Presentation House Theatre invites people to experience Cat Killer and investigate the situation for themselves. The show is a co-production with Germany's Theatre Wrede and it strays from the traditional sit-and-watch style of theatre.

"It's called a guided video walk experience," explains Presentation House Theatre's artistic director Kim Selody, who created Cat Killer with Winfried Wrede. Rather than being presented on stage in front of an auditorium, the story will unfold through promenade-style theatre. Spectators, in groups of three, will be guided to different locations in and around the theatre. They will also be given video cameras that show pre-recorded footage, putting them inside the head of an avid video gamer suspected of killing the missing cats.

"It's a mixture of video and live performance," Selody says, explaining that live actors appear along the promenade route.

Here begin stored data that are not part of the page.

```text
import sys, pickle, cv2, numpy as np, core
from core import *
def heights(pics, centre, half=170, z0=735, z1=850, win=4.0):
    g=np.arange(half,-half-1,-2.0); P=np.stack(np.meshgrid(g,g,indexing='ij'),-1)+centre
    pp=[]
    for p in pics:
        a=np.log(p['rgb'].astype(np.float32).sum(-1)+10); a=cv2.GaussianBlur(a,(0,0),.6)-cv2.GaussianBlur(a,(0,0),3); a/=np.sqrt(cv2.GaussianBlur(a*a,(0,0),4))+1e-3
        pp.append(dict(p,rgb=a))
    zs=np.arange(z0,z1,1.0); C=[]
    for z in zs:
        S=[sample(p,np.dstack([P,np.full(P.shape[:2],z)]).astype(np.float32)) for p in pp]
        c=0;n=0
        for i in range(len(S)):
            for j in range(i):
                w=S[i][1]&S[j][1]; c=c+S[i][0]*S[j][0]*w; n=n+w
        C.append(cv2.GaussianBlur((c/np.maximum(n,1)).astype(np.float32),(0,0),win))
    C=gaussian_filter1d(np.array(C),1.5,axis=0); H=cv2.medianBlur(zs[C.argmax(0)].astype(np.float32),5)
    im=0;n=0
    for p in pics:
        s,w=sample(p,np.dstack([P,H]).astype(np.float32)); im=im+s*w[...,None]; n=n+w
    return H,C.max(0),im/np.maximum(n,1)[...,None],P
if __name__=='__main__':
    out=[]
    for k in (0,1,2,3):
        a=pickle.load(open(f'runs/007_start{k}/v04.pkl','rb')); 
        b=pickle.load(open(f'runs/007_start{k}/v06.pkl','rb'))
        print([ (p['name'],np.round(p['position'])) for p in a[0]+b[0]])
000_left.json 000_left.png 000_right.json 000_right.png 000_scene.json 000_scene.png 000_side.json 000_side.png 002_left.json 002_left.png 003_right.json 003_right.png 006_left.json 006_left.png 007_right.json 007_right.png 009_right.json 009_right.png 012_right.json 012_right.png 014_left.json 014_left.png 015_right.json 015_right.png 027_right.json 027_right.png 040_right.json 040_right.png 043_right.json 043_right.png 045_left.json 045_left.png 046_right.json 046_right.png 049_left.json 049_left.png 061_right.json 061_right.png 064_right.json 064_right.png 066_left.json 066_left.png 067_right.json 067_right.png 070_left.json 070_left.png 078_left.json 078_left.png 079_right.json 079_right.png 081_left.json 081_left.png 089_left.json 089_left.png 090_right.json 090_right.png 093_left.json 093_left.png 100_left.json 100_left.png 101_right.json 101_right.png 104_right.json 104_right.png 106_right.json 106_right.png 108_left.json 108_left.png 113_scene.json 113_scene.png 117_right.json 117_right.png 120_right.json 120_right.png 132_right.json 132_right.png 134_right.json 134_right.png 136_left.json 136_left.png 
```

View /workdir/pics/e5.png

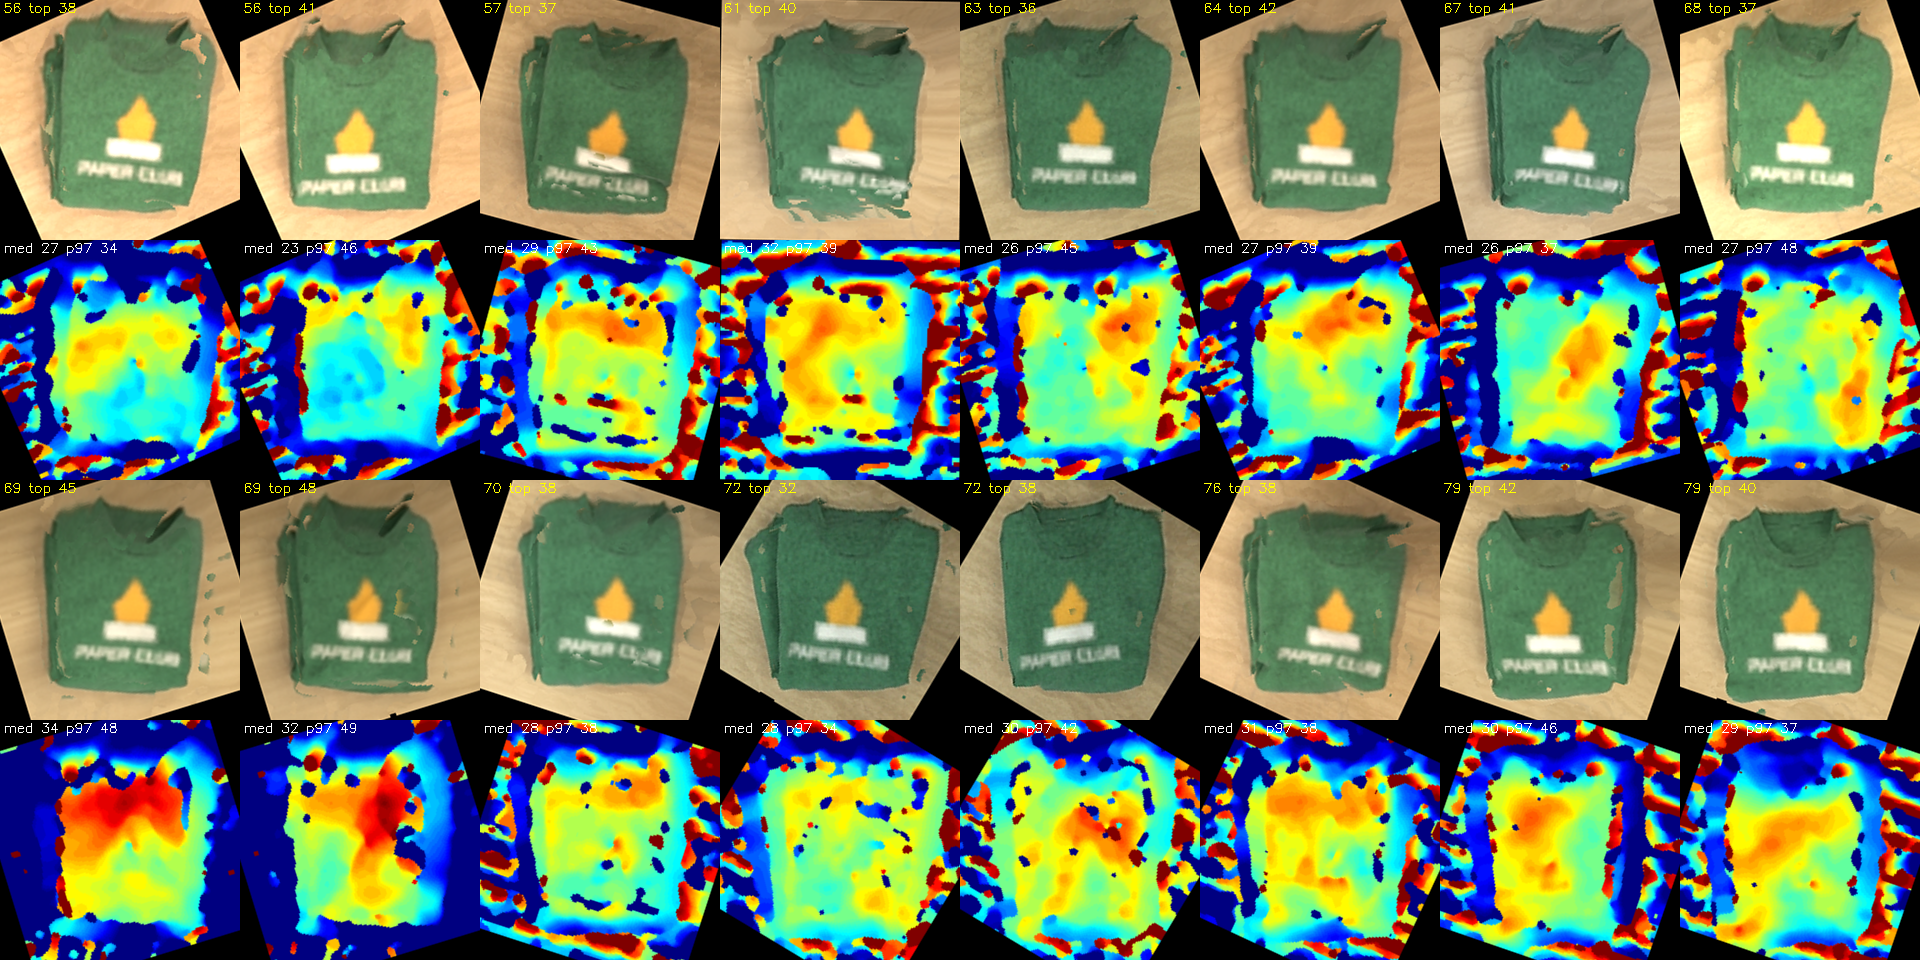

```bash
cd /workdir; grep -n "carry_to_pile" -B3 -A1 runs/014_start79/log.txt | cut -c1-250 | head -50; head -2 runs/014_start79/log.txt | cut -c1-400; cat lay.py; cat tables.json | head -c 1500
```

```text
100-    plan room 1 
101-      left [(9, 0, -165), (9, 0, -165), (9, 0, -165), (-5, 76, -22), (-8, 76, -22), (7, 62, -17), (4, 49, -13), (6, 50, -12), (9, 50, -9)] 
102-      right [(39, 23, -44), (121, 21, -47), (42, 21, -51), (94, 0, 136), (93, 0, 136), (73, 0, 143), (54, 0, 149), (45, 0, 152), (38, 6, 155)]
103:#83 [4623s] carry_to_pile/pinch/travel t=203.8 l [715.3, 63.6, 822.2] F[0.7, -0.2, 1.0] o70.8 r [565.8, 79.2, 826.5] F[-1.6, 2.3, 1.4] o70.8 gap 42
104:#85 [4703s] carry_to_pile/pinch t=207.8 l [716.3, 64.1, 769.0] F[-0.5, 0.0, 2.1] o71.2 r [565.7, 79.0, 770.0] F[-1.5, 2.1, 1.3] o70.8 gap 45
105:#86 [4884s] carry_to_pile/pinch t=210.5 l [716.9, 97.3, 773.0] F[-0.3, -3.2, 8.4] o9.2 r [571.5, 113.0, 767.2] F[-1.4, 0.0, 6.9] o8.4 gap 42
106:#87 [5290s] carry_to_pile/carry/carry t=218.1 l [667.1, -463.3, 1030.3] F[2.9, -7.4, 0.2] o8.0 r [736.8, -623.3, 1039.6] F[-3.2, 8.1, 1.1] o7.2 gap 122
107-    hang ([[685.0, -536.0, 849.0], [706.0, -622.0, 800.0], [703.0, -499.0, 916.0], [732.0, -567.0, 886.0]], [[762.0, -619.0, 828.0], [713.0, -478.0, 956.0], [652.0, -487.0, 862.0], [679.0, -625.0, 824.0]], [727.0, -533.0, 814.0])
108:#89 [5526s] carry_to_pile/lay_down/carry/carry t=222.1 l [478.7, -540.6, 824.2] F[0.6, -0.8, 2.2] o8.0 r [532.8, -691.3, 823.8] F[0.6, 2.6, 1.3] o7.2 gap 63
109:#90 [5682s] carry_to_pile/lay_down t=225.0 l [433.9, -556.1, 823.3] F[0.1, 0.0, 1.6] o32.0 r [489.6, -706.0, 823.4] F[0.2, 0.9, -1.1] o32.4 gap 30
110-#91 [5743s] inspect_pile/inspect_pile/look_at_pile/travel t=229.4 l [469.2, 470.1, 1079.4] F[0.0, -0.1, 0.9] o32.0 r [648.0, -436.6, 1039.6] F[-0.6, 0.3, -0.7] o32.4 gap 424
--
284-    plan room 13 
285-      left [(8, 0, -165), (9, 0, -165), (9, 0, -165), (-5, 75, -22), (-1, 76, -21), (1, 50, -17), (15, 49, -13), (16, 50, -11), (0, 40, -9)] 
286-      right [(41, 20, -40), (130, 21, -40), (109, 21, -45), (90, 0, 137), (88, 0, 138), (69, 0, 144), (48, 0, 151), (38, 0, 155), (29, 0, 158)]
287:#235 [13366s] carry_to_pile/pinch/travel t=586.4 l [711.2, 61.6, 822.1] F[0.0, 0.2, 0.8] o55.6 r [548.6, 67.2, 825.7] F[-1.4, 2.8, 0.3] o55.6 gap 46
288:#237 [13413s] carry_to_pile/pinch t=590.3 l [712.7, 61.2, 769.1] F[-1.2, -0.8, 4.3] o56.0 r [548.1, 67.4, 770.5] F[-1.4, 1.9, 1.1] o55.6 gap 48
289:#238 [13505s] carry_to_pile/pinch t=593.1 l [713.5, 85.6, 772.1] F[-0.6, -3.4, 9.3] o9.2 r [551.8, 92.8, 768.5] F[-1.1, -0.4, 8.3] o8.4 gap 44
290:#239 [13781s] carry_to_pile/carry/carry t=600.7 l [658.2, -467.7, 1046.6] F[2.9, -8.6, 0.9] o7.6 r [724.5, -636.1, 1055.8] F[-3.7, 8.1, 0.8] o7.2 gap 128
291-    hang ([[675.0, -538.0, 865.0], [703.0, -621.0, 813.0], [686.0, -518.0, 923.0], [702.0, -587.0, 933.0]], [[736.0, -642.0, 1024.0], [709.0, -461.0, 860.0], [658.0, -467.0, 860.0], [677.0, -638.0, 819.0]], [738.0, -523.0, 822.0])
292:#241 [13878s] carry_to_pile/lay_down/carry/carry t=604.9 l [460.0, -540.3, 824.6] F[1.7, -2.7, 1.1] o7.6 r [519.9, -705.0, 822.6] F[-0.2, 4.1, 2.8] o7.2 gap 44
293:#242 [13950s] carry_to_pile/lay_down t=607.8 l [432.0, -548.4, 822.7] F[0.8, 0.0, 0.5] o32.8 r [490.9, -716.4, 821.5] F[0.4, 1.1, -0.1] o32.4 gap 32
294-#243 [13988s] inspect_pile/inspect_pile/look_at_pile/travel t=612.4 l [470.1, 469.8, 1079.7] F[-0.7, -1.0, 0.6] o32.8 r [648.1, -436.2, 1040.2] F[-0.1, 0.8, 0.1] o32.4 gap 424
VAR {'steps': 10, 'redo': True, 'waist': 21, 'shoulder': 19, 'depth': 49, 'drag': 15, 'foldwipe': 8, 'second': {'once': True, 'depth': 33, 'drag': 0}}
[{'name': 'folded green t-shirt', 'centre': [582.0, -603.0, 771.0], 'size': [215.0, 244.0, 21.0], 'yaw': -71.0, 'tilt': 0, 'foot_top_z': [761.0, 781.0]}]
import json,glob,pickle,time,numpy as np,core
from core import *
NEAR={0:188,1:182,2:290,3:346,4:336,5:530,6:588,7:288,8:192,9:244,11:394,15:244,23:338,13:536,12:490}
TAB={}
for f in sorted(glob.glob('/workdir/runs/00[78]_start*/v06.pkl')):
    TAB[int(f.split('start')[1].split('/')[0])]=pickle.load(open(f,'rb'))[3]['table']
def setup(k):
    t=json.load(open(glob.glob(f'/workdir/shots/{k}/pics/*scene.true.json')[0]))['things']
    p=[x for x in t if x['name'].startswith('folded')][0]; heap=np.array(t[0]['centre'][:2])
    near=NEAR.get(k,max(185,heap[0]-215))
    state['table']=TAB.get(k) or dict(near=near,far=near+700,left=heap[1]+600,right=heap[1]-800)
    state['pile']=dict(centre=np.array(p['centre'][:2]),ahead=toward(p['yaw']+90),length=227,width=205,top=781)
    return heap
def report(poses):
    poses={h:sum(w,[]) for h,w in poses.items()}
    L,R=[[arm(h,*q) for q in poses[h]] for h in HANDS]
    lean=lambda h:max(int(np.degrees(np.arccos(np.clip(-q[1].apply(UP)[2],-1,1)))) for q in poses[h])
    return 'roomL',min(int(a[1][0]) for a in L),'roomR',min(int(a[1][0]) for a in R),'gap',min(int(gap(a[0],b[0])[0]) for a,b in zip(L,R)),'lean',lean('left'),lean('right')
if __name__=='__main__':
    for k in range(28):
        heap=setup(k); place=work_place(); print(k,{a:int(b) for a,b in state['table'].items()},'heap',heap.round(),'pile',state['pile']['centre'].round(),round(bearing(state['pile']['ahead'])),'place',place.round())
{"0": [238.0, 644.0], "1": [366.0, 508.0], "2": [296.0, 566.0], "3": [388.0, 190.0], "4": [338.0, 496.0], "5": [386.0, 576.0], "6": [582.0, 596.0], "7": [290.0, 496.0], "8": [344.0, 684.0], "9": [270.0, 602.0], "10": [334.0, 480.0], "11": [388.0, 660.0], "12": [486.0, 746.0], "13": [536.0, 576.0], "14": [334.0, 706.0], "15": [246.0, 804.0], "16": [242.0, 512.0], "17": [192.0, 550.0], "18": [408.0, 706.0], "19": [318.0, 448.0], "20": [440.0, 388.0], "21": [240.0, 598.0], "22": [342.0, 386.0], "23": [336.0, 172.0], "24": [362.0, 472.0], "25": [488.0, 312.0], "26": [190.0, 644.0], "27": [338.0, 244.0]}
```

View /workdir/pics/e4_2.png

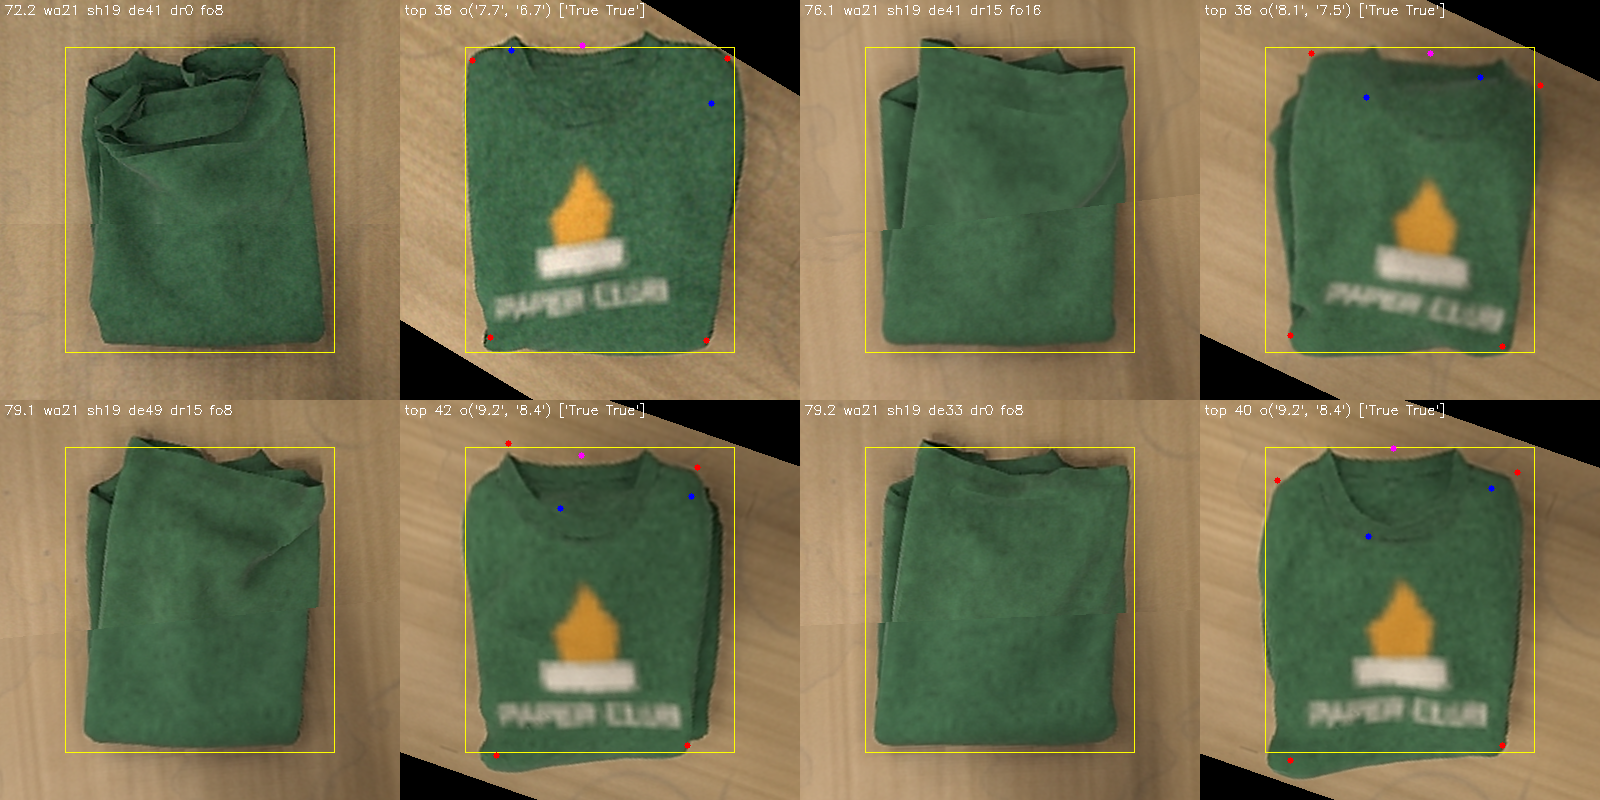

Over the course of 75 minutes, theatregoers can attempt to piece together the mystery, which playfully combines elements of fantasy and reality, Selody says.

Cat Killer is loosely based on true events that took place in Ottawa in the 1990s when more than 400 cats - an unusually high number - were reported missing over the course of three months. The media began to speculate as to why the cats went missing, entertaining the possibility that a local gamer massacred them. The show premiered in 2013 in Germany where it continues to play.

"People found it thrilling, suspenseful, very engaging. It's meant to be exciting," Selody says of the German production.

The upcoming North American debut is essentially the same as the original, but uses an English script and has been adapted to flow through the Chesterfield Avenue theatre building.

"The plan all along was for us to create a Canadian version with Canadian actors," Selody says. The show has staggered start times with groups leaving the start point every five minutes. This necessitates a large cast, so Presentation House Theatre has collaborated with the Capilano University theatre program and its graduating students. "Because of the nature of the piece, it created a really good opportunity for mentoring these emerging professional theatre artists," Selody says.

At face value, Cat Killer is an interactive whodunit crime thriller, but beyond that, the show also explores the effects of technology on humans.

"It looks at what the impact our excessive exposure to screens and our addiction to looking at screens may be having on our brains in terms of empathy," Selody explains. "Are video games really bad for you?" Of course, Cat Killer makes use of the very screens it calls into question, allowing Presentation House Theatre to offer a different kind of live entertainment experience - one that may be more relevant to the younger generation and one that Selody hopes will entice people who don't typically go to the theatre.

"Today people are spending a lot of time on social media, they spend a lot of time finding information through their screens and they make decisions very quickly in terms of where they go and they're looking for experiences," he says.

Cat Killer presents a balance between the live performance regular theatregoers are familiar with, and the interactive, digital entertainment experience that has become so prevalent today.

"What this enables us to do is to use the technology of today that has become ubiquitous that everybody's got and try and use that tool to tell the story, but still make it a storytelling experience that's live theatre," Selody says.

That said, he hopes the production will appeal to multiple generations. "One of the most difficult things to do is to try and find a shared experience with your teenager. . . there's so few things that you both would do, and this is one."